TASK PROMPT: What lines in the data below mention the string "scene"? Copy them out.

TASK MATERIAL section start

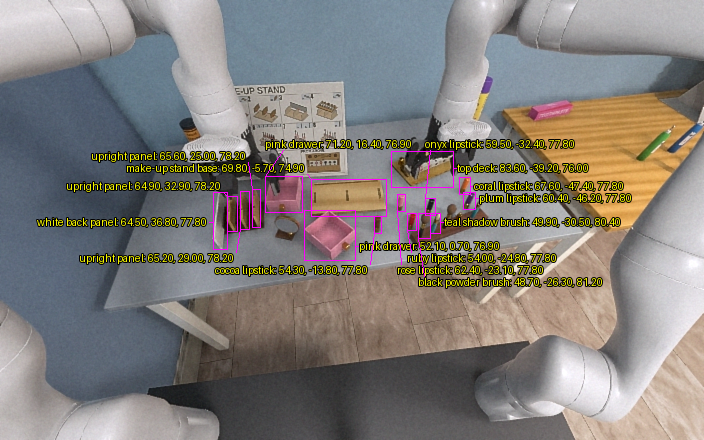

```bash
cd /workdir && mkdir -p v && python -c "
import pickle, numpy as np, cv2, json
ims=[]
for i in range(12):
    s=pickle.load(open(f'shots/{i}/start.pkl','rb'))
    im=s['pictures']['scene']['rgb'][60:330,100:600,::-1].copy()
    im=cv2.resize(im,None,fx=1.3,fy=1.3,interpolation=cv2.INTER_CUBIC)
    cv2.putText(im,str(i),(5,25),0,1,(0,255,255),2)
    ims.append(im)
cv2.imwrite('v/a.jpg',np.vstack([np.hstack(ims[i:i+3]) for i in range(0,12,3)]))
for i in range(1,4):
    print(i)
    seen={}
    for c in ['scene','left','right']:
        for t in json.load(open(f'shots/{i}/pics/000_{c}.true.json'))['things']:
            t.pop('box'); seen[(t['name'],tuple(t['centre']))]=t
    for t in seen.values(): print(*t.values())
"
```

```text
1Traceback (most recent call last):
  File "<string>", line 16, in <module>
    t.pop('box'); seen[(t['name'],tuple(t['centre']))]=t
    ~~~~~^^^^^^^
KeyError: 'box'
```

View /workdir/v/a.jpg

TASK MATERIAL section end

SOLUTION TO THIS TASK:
    im=s['pictures']['scene']['rgb'][60:330,100:600,::-1].copy()
    for c in ['scene','left','right']:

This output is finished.